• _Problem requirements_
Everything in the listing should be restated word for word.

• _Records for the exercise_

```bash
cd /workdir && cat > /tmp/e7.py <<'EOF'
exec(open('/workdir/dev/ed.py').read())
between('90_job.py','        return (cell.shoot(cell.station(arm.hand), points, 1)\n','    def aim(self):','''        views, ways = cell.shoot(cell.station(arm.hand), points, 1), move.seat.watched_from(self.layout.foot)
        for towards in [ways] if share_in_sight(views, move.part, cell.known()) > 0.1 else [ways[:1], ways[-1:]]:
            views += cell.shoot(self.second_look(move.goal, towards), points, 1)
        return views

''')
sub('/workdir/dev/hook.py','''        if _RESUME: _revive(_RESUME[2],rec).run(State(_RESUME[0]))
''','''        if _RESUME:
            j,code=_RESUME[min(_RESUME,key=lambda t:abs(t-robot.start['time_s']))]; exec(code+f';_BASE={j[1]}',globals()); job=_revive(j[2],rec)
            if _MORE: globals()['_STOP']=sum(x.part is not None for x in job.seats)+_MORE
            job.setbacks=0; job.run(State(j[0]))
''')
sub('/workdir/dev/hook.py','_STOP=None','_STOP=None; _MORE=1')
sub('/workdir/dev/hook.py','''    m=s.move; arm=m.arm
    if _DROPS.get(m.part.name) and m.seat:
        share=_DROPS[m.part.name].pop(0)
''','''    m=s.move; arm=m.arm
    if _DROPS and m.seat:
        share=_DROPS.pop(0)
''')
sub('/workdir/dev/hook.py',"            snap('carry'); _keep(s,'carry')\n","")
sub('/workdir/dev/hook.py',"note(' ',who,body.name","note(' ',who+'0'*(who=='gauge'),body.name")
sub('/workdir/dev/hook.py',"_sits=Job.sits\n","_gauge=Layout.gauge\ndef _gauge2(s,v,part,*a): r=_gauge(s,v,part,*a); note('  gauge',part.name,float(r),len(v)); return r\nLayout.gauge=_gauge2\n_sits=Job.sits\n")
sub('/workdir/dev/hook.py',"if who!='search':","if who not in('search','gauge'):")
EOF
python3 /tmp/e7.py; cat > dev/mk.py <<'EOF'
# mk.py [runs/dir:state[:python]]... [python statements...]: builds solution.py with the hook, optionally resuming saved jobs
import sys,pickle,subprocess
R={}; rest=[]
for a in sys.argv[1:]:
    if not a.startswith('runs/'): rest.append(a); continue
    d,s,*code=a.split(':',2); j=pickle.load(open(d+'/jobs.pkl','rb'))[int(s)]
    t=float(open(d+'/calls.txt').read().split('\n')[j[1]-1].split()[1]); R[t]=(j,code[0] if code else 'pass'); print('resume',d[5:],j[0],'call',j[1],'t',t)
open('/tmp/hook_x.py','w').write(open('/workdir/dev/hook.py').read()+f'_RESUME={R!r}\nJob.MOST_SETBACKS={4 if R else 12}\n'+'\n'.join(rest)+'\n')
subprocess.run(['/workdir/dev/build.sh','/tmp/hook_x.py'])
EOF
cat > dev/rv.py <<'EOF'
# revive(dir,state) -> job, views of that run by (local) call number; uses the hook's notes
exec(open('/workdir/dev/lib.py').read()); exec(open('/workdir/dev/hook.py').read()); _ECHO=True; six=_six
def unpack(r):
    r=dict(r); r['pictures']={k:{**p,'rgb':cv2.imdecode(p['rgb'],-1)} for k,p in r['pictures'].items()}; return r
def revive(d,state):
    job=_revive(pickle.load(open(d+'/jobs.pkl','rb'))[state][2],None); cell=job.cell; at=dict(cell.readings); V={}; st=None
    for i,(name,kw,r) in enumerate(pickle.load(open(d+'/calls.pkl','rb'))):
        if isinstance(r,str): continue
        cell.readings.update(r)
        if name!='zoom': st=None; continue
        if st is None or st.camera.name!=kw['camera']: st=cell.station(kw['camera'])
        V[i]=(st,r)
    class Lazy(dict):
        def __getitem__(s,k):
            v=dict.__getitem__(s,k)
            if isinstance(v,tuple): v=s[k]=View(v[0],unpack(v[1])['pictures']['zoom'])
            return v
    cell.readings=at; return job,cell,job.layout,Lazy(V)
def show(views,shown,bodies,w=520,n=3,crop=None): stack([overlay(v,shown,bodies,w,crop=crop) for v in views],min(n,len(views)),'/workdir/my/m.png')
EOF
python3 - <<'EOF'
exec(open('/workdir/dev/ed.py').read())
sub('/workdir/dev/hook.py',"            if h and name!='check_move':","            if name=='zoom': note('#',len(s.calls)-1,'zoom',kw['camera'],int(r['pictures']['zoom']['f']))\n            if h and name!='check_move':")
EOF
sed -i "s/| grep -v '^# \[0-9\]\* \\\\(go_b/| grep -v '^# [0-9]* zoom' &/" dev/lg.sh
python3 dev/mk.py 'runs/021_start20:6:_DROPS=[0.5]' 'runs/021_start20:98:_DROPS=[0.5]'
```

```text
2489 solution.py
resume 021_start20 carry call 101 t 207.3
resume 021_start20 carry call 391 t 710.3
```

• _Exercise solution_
```bash
cd /workdir && cat > /tmp/e7.py <<'EOF'
exec(open('/workdir/dev/ed.py').read())
between('90_job.py','        return (cell.shoot(cell.station(arm.hand), points, 1)\n','    def aim(self):','''        views, ways = cell.shoot(cell.station(arm.hand), points, 1), move.seat.watched_from(self.layout.foot)
        for towards in [ways] if share_in_sight(views, move.part, cell.known()) > 0.1 else [ways[:1], ways[-1:]]:
            views += cell.shoot(self.second_look(move.goal, towards), points, 1)
        return views

''')
sub('/workdir/dev/hook.py','''        if _RESUME: _revive(_RESUME[2],rec).run(State(_RESUME[0]))
''','''        if _RESUME:
            j,code=_RESUME[min(_RESUME,key=lambda t:abs(t-robot.start['time_s']))]; exec(code+f';_BASE={j[1]}',globals()); job=_revive(j[2],rec)
            if _MORE: globals()['_STOP']=sum(x.part is not None for x in job.seats)+_MORE
            job.setbacks=0; job.run(State(j[0]))
''')
sub('/workdir/dev/hook.py','_STOP=None','_STOP=None; _MORE=1')
sub('/workdir/dev/hook.py','''    m=s.move; arm=m.arm
    if _DROPS.get(m.part.name) and m.seat:
        share=_DROPS[m.part.name].pop(0)
''','''    m=s.move; arm=m.arm
    if _DROPS and m.seat:
        share=_DROPS.pop(0)
''')
sub('/workdir/dev/hook.py',"            snap('carry'); _keep(s,'carry')\n","")
sub('/workdir/dev/hook.py',"note(' ',who,body.name","note(' ',who+'0'*(who=='gauge'),body.name")
sub('/workdir/dev/hook.py',"_sits=Job.sits\n","_gauge=Layout.gauge\ndef _gauge2(s,v,part,*a): r=_gauge(s,v,part,*a); note('  gauge',part.name,float(r),len(v)); return r\nLayout.gauge=_gauge2\n_sits=Job.sits\n")
sub('/workdir/dev/hook.py',"if who!='search':","if who not in('search','gauge'):")
EOF
python3 /tmp/e7.py; cat > dev/mk.py <<'EOF'
# mk.py [runs/dir:state[:python]]... [python statements...]: builds solution.py with the hook, optionally resuming saved jobs
import sys,pickle,subprocess
R={}; rest=[]
for a in sys.argv[1:]:
    if not a.startswith('runs/'): rest.append(a); continue
    d,s,*code=a.split(':',2); j=pickle.load(open(d+'/jobs.pkl','rb'))[int(s)]
    t=float(open(d+'/calls.txt').read().split('\n')[j[1]-1].split()[1]); R[t]=(j,code[0] if code else 'pass'); print('resume',d[5:],j[0],'call',j[1],'t',t)
open('/tmp/hook_x.py','w').write(open('/workdir/dev/hook.py').read()+f'_RESUME={R!r}\nJob.MOST_SETBACKS={4 if R else 12}\n'+'\n'.join(rest)+'\n')
subprocess.run(['/workdir/dev/build.sh','/tmp/hook_x.py'])
EOF
cat > dev/rv.py <<'EOF'
# revive(dir,state) -> job, views of that run by (local) call number; uses the hook's notes
exec(open('/workdir/dev/lib.py').read()); exec(open('/workdir/dev/hook.py').read()); _ECHO=True; six=_six
def unpack(r):
    r=dict(r); r['pictures']={k:{**p,'rgb':cv2.imdecode(p['rgb'],-1)} for k,p in r['pictures'].items()}; return r
def revive(d,state):
    job=_revive(pickle.load(open(d+'/jobs.pkl','rb'))[state][2],None); cell=job.cell; at=dict(cell.readings); V={}; st=None
    for i,(name,kw,r) in enumerate(pickle.load(open(d+'/calls.pkl','rb'))):
        if isinstance(r,str): continue
        cell.readings.update(r)
        if name!='zoom': st=None; continue
        if st is None or st.camera.name!=kw['camera']: st=cell.station(kw['camera'])
        V[i]=(st,r)
    class Lazy(dict):
        def __getitem__(s,k):
            v=dict.__getitem__(s,k)
            if isinstance(v,tuple): v=s[k]=View(v[0],unpack(v[1])['pictures']['zoom'])
            return v
    cell.readings=at; return job,cell,job.layout,Lazy(V)
def show(views,shown,bodies,w=520,n=3,crop=None): stack([overlay(v,shown,bodies,w,crop=crop) for v in views],min(n,len(views)),'/workdir/my/m.png')
EOF
python3 - <<'EOF'
exec(open('/workdir/dev/ed.py').read())
sub('/workdir/dev/hook.py',"            if h and name!='check_move':","            if name=='zoom': note('#',len(s.calls)-1,'zoom',kw['camera'],int(r['pictures']['zoom']['f']))\n            if h and name!='check_move':")
EOF
sed -i "s/| grep -v '^# \[0-9\]\* \\\\(go_b/| grep -v '^# [0-9]* zoom' &/" dev/lg.sh
python3 dev/mk.py 'runs/021_start20:6:_DROPS=[0.5]' 'runs/021_start20:98:_DROPS=[0.5]'
```

```text
2489 solution.py
resume 021_start20 carry call 101 t 207.3
resume 021_start20 carry call 391 t 710.3
```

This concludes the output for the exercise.